Verifying hand-vectorized Rust code

Rust logo One of the major themes in our work on Rust verification is eliminating verification obstacles: things that mean that you can’t even run a verification tool on your code. So we have worked on how to verify cargo crates, how to verify code that uses the Rust FFI and how to verify programs with command line arguments. One recurring obstacle is that some code depends on processor-specific intrinsic functions. For example the Aho-Corasick crate supports fast string searches using SIMD acceleration and uses intrinsics to access the x86 architecture’s AVX2 or SSE2 vector extensions if they are available. Although verification tools could support these intrinsics, most of them do not – so if your program uses Aho-Corasick (or any crate that depends on it like the regex crate), then you won’t be able to verify your program.

[Since writing this post, we have realized that the approach described here does not work very well. We now favour the much more effective “emulate, don’t eliminate” approach described here: using a SIMD emulation library to replace SIMD intrinsics.]

The solution to this problem lies in the cause of the problem. Verification tools don’t implement these intrinsics because they are not available on all processors. For the same reason, any reasonably portable library must have a way of disabling use of these intrinsics. Typically, it has a portable “slow path” that can be used if the vectorized “fast path” is not supported. So the solution is to force the library to always use the more portable slow path.1 2

The way that Rust programs dynamically decide whether a given instruction extension is available or not is to use the std-detect crate and to use macros like this which detect whether the AVX2 extension is available.

let has_avx = is_x86_feature_detected!("avx2");

This macro expands to code that calls std::std_detect::detect::check_for: a function that returns ‘true’ only if a processor extension is present.

fn check_for(x: Feature) -> bool

What if we could arrange for this function to always return ‘false’ no matter what feature you ask for?

As part of our verification toolchain, we had already had to write a tool that would preprocess LLVM bitcode files. We use this to collect initializers and make sure that they are run before main using this command

$ rvt-patch-llvm --initializers foo.bc -o bar.bc

Most of the effort of writing a tool like that is in figuring out how to read, write and traverse LLVM IR. The actual transformation itself is fairly easy. So, it’s pretty easy to extend the tool to look for a function with particular name and replace its body with return false.

So, now, the command

$ rvt-patch-llvm --initializers --features foo.bc -o bar.bc

turns an LLVM bitcode file ‘foo.bc’ that uses processor-specific intrinsics on its fast path into a bitcode file ‘bar.bc’ that does not.

If you are using a symbolic execution tool like KLEE that tests the feasibility of a path before going down it, that will be enough to fix the problem because execution will never hit the fast path with its unsupported intrinsics. If you are using a model checker like SeaHorn, that examines paths before testing their feasibility, I suspect that you will need to work a bit harder and use the LLVM optimization tool to perform constant propagation and dead-code elimination to completely remove all mention of these intrinsics from the bitcode file.

Summary

Most verification tools don’t implement every single processor specific intrinsic supported by compilers: especially not intrinsics that are only used for performance optimizations.

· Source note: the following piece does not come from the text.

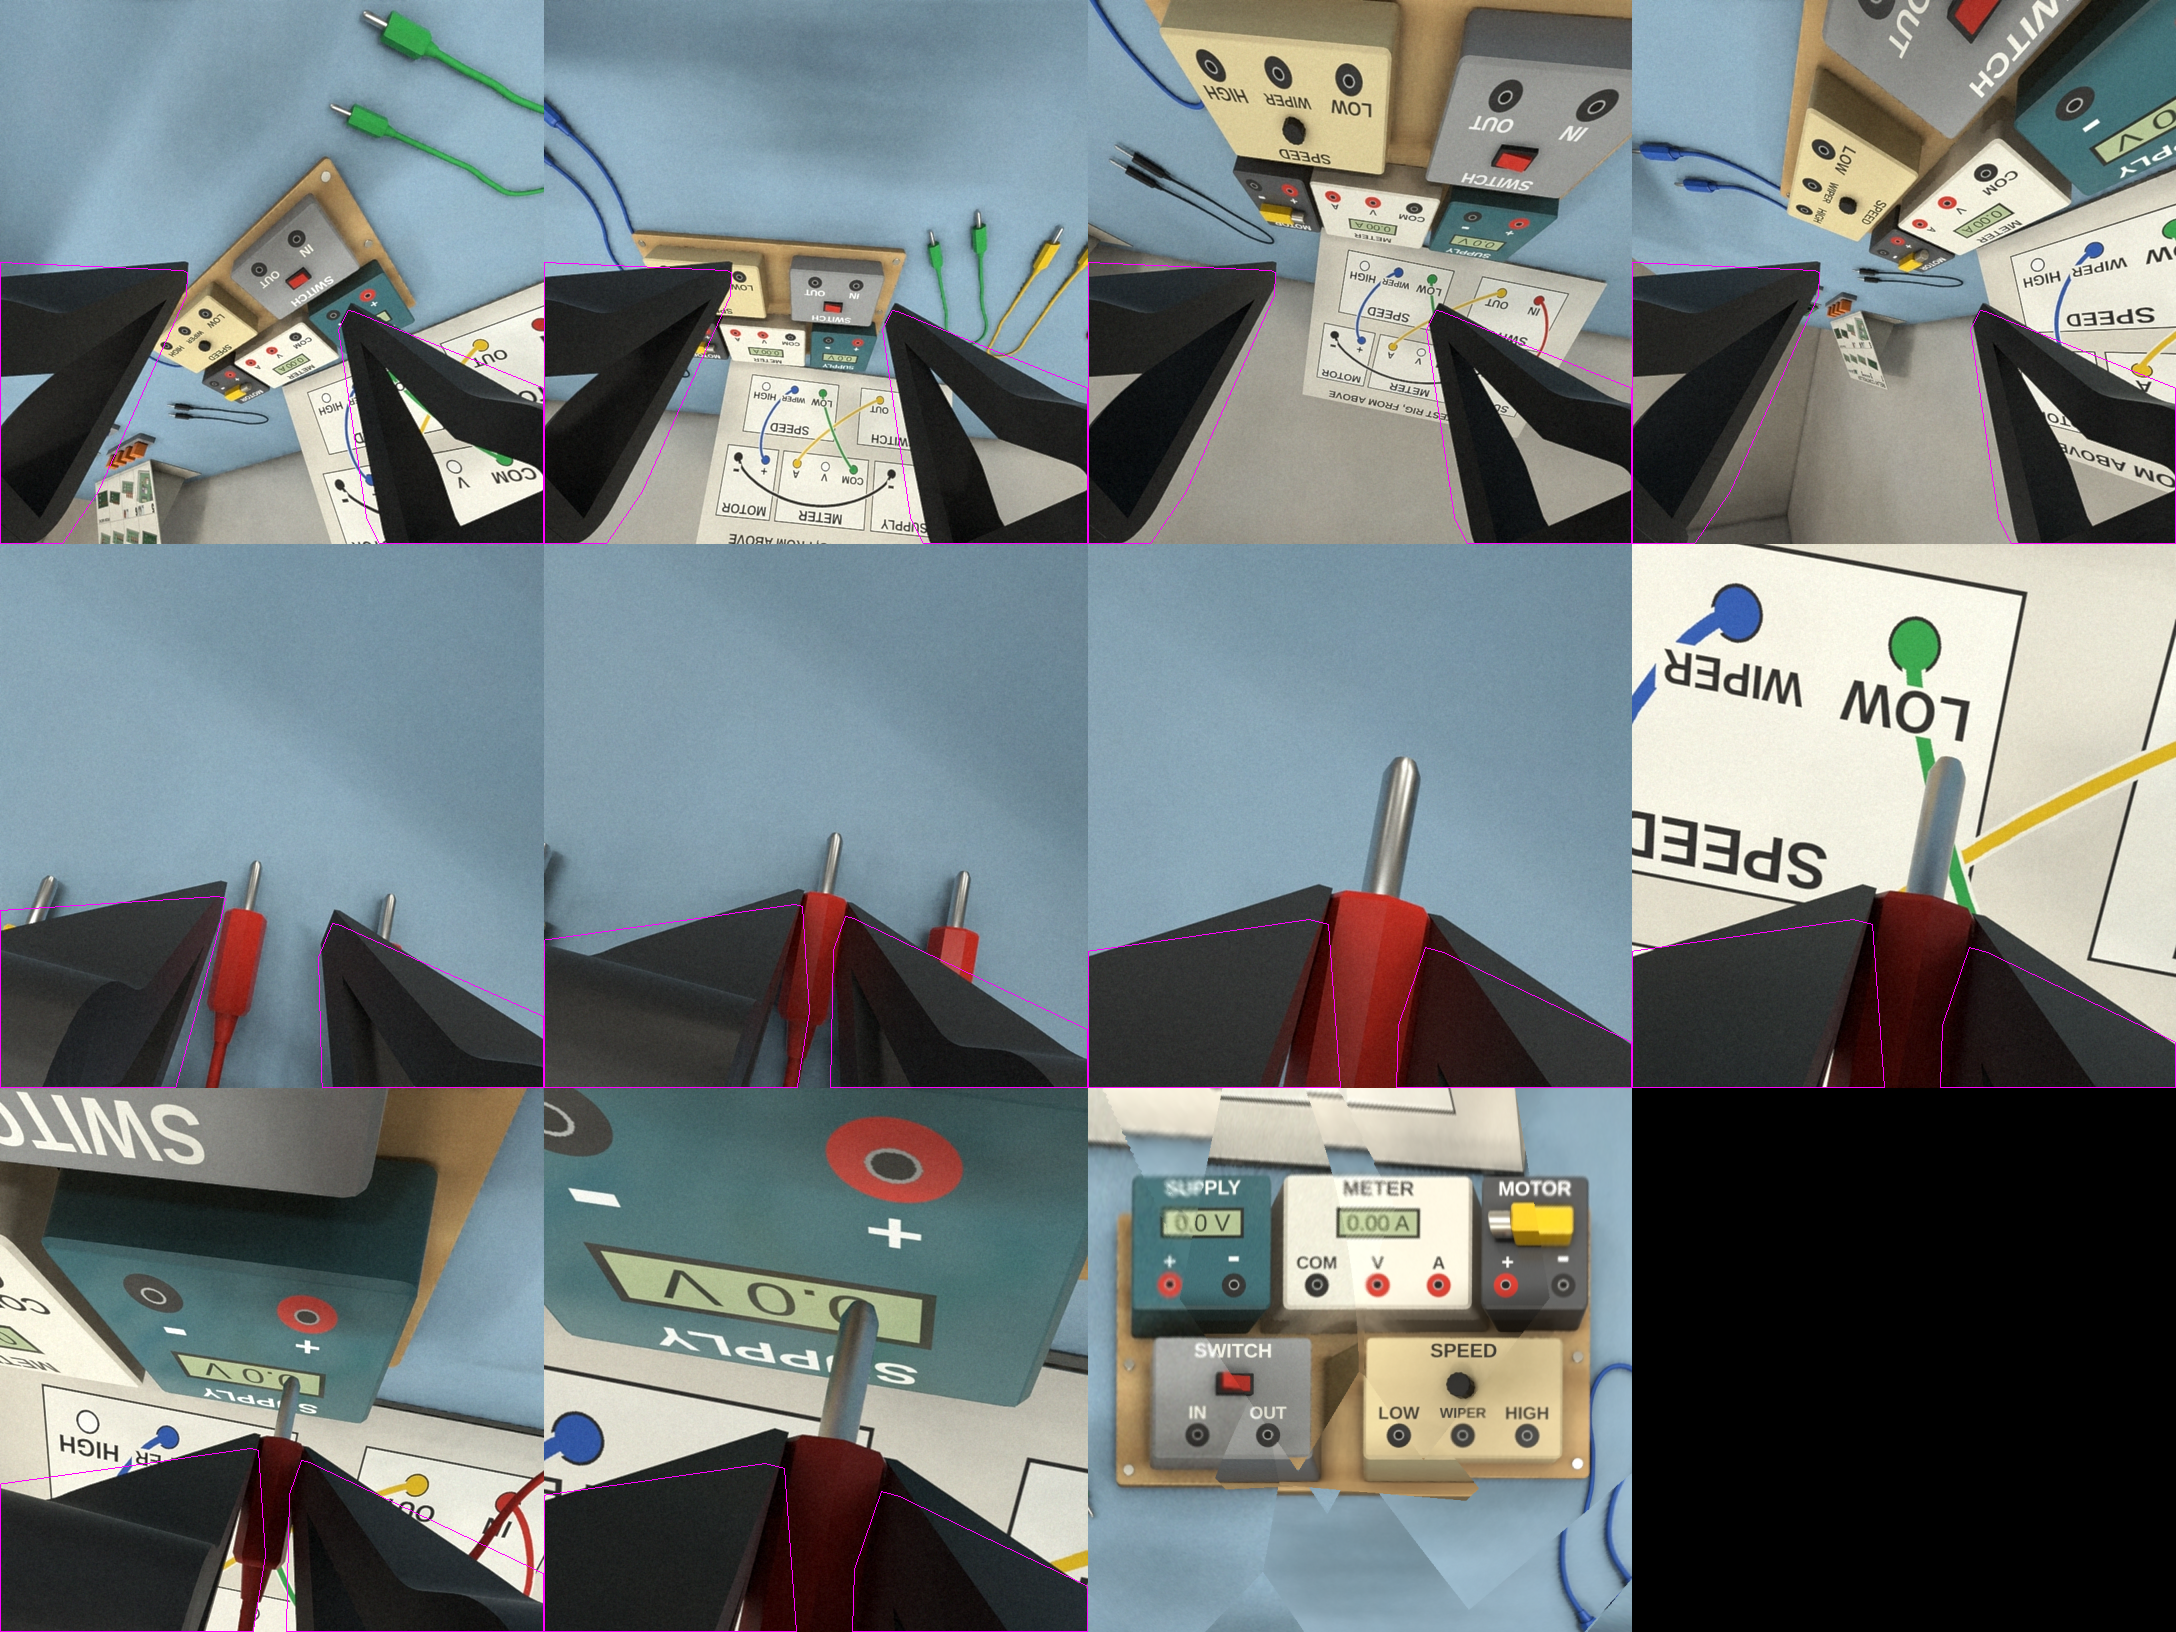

Anybody trying to write a portable library has added fallback code that can be used on processors that don’t support those intrinsics.

So all you have to do is ensure that the verifier only has to consider the portable version of the code and you can verify code that uses hand-vectorized libraries.


[This post was originally posted as part of the Rust verification project]

  1. There’s an interesting question (that I won’t explore) about whether the simpler control structures of vectorized code might actually make them simpler to verify? In other words, maybe we should try supporting vector intrinsics in case it makes verification easier/faster? 

  2. You might object that now I’m not verifying the code that actually runs/ships. This would be a serious problem if my goal was to verify the vectorized library: I would ideally want to check that the fast path and the slow path are equivalent.

    On the other hand, if I am verifying a client library that calls the vectorized library, and I am more interested in bugs in the client library, then I might be happy to use the slow path as a proxy specification for what the fast path does while, reluctantly, accepting the fact that a bug in the vectorized code could break my verified program. 

Written on March 20, 2021.
The opinions expressed are my own views and not my employer's.